Another is that if government uses its increased bargaining power to lower drug prices, there will be less money for R&D. That means less innovation. That could well mean the end of increasing life expectancies.

Some people see these consequences and oppose more government in health care (I refuse to call President Obama and Congress’ proposal a reform; that word implies improvement). Others see those same consequences as reasons for supporting proposed legislation.

Today’s issue of OpinionJournal’s Political Diary (requires paid subscription) shows that Robert Reich, who supports government-run health care, realizes its effects on rationing and innovation, supports it anyway, and said so in a public speech at UC Berkeley in 2007.

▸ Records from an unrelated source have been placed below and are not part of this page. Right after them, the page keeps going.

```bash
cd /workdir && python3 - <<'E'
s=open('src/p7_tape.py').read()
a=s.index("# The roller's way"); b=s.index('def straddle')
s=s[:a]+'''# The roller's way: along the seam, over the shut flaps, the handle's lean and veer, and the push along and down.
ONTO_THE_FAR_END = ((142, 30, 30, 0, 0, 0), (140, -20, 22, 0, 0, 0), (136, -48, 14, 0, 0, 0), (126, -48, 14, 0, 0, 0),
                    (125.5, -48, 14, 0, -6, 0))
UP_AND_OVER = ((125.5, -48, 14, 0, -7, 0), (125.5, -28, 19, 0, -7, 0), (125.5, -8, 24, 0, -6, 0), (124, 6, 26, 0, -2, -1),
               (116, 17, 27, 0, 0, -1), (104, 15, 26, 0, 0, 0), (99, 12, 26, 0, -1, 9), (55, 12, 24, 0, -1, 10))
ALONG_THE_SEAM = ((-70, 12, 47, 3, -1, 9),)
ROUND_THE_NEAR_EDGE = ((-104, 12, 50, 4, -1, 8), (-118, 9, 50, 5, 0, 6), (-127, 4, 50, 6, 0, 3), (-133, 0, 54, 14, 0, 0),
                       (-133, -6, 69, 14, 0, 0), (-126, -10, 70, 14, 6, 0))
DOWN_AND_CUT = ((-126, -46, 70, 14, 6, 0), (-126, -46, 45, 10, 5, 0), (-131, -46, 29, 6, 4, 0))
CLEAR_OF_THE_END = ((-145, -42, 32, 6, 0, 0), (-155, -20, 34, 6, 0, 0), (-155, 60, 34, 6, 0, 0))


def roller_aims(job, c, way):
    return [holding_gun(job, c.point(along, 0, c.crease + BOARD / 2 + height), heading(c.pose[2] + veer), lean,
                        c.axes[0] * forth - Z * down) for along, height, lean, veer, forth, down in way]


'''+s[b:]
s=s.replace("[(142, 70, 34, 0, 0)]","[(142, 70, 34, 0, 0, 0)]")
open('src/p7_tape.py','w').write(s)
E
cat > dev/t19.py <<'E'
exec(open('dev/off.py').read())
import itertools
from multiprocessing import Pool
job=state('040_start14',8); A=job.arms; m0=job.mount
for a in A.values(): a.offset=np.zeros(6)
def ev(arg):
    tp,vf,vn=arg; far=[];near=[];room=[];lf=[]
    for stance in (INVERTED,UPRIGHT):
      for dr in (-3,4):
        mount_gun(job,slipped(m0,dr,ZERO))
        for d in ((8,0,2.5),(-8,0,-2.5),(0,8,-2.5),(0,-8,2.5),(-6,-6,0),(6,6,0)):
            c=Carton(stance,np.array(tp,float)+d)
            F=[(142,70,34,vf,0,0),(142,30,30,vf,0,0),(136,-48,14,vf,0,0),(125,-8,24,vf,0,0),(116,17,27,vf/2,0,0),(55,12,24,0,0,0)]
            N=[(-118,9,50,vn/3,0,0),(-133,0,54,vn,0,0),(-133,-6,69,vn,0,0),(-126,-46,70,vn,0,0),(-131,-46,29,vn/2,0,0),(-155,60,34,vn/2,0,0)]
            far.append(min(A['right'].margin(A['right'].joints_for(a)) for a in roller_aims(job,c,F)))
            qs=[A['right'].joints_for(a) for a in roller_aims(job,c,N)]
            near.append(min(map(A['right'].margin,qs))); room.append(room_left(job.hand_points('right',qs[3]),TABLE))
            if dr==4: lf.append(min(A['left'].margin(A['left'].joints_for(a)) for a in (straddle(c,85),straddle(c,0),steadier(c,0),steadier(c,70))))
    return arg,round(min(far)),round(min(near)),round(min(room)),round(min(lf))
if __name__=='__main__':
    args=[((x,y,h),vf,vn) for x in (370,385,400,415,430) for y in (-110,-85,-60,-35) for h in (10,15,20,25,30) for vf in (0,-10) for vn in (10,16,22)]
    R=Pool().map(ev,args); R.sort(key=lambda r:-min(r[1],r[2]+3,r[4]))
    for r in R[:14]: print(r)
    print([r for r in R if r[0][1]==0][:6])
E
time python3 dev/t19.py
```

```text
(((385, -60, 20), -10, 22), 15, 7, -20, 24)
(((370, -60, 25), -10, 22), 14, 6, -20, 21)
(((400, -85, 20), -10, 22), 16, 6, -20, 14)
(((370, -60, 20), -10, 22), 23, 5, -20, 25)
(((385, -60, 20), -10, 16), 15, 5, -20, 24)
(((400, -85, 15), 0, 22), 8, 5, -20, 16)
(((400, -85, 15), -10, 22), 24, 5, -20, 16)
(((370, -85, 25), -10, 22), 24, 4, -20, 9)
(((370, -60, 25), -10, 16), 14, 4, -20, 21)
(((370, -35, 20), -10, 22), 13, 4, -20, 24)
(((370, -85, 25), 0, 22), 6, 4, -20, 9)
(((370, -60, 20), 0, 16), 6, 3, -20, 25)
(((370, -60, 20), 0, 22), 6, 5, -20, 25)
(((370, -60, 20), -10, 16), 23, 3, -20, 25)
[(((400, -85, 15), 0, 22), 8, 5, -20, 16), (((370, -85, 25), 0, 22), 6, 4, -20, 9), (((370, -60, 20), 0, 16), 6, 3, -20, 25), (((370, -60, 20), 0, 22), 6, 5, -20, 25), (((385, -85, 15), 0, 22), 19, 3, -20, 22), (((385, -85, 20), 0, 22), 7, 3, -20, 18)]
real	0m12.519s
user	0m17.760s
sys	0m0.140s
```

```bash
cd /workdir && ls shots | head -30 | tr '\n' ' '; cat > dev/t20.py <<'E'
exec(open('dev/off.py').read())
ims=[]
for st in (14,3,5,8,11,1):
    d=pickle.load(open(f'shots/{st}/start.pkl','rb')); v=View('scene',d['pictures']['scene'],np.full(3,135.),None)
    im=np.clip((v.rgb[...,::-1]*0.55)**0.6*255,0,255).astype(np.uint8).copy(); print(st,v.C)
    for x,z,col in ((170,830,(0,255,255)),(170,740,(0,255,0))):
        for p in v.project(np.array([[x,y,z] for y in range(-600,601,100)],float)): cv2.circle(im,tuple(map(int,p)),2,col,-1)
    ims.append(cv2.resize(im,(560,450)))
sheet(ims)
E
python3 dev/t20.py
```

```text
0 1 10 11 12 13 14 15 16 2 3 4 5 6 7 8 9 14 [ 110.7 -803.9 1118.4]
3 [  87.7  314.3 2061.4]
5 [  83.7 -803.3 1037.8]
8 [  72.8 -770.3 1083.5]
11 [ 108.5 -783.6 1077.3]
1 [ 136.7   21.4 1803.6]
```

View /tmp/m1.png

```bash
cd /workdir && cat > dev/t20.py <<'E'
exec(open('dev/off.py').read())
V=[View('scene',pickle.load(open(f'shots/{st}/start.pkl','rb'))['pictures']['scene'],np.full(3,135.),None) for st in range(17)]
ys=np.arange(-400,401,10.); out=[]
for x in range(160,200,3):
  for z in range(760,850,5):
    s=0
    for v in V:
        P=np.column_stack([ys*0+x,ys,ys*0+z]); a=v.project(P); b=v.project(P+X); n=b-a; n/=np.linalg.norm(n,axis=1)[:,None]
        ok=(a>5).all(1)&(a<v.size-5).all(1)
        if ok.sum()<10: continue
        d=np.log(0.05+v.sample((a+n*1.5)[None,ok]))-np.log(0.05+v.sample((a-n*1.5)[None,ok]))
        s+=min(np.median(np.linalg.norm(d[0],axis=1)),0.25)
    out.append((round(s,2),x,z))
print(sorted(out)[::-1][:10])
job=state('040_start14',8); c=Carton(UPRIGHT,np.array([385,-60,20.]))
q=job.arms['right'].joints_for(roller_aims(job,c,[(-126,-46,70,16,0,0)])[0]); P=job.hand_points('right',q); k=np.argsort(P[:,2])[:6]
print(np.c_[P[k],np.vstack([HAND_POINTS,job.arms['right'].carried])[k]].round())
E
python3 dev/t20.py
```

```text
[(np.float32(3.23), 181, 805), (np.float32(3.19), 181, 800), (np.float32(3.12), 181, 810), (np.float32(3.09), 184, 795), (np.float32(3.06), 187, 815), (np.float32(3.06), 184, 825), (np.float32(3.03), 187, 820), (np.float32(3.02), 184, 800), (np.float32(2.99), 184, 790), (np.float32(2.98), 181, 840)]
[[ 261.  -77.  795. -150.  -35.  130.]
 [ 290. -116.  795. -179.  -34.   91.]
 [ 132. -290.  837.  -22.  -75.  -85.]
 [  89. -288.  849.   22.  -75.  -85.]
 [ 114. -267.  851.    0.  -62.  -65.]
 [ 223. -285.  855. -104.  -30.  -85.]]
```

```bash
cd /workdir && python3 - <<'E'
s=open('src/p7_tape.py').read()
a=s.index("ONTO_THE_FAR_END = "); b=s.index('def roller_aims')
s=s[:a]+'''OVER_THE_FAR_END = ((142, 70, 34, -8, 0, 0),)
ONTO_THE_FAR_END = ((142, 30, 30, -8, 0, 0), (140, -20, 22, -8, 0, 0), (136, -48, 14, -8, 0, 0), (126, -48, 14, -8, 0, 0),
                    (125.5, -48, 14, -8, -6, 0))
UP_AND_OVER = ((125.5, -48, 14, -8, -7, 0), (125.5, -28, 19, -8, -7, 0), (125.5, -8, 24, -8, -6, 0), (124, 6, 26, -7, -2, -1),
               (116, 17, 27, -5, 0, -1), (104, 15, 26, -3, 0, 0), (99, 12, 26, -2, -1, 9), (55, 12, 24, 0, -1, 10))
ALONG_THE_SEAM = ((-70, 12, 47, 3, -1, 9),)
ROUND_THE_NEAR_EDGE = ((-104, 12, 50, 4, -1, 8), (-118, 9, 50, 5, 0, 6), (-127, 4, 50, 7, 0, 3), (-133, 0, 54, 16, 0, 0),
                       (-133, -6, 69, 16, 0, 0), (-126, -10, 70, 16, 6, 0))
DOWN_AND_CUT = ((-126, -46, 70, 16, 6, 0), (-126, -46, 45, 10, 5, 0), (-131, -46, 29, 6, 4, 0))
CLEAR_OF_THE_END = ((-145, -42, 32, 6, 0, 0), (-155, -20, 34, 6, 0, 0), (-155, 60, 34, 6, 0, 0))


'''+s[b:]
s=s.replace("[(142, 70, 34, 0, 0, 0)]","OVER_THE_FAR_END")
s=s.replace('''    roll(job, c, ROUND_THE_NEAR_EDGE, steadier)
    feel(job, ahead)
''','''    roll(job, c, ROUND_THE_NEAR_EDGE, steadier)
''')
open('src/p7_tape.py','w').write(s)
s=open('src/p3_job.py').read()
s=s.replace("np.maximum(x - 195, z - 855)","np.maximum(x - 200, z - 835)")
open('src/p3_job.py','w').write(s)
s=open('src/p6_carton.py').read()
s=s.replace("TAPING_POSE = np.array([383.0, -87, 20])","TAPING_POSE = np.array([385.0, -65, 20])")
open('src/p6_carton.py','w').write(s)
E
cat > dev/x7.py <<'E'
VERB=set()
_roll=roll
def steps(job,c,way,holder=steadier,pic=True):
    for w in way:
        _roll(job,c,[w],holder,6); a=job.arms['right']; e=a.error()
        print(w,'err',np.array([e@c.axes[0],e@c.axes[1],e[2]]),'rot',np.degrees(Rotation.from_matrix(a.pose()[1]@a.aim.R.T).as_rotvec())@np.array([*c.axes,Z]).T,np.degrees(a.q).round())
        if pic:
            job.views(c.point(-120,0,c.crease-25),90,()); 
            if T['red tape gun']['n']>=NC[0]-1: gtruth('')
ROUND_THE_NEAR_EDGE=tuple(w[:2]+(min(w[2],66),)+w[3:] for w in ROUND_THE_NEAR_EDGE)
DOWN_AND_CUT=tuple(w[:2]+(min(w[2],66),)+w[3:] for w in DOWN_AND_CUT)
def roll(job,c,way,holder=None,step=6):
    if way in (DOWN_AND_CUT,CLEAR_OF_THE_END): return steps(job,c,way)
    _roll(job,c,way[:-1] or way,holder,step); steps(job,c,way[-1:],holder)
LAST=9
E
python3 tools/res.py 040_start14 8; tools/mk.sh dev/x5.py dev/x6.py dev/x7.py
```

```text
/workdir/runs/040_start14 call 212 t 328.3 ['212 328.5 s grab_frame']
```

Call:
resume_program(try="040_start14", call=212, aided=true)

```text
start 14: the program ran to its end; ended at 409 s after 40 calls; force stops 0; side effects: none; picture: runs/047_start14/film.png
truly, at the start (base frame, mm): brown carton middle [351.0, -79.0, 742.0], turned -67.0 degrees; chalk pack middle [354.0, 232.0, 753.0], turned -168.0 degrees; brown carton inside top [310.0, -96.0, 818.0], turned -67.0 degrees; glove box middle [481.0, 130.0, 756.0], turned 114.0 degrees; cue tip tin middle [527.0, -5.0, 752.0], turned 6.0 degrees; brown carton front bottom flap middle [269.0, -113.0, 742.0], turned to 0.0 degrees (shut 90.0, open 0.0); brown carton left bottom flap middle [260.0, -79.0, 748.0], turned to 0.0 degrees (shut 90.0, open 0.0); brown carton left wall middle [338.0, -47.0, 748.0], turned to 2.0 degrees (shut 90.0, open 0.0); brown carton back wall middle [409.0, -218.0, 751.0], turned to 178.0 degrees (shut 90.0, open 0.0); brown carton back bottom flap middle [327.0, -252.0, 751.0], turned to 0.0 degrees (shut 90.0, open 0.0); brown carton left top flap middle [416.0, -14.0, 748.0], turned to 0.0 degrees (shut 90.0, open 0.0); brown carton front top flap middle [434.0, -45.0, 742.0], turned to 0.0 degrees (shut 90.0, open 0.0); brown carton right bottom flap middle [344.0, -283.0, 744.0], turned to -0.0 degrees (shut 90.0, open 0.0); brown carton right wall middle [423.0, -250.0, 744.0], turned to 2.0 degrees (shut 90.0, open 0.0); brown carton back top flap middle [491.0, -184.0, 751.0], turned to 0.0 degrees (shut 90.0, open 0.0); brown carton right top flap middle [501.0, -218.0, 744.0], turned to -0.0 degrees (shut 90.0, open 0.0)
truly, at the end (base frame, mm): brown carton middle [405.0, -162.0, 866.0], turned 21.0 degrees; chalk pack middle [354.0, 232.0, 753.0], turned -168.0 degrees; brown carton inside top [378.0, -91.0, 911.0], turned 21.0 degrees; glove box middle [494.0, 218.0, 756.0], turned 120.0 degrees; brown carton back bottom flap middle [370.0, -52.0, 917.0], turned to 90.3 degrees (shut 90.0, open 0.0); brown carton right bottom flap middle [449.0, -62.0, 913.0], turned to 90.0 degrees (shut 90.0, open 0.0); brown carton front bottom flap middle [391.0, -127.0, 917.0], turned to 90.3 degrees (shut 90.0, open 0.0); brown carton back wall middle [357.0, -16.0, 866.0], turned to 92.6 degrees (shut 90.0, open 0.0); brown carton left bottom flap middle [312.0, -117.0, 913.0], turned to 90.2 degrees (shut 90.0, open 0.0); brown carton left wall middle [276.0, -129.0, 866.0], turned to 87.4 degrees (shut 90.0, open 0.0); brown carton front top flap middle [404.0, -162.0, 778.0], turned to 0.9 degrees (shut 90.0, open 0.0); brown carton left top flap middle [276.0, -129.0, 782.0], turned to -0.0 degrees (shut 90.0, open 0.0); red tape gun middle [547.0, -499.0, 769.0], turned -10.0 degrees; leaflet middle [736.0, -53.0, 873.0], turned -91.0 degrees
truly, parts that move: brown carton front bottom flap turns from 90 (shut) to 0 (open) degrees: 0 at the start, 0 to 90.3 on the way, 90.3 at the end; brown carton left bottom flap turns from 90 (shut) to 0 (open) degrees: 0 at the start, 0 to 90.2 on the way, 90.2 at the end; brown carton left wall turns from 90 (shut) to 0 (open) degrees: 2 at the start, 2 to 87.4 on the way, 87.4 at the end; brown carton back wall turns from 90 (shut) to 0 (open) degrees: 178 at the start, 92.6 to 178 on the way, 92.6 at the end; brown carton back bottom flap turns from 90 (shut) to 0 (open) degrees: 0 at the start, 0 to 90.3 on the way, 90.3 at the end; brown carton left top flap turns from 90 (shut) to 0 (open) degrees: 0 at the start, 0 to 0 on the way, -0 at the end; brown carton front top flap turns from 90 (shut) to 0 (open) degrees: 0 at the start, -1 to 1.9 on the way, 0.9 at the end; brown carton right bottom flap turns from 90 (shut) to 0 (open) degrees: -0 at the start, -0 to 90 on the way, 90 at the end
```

Mr. Reich told the Berkeley youngsters: “You — particularly you young people, particularly you young healthy people — you’re going to have to pay more. And by the way, if you’re very old, we’re not going to give you all that technology and all those drugs for the last couple of years of your life to keep you maybe going for another couple of months. It’s too expensive . . . so we’re going to let you die'”

Reich goes on:

“I’m going to use the bargaining leverage of the federal government in terms of Medicare, Medicaid — we already have a lot of bargaining leverage — to force drug companies and insurance companies and medical suppliers to reduce their costs. What that means, less innovation and that means less new products and less new drugs on the market which means you are probably not going to live much longer than your parents.”

Whether you support more government in health care or not is up to you. But it is not disputable that those consequences exist. They should be factored into your opinion. Supporters of proposed legislation should acknowledge the effects of their ideas. Instead, they usually run away from them.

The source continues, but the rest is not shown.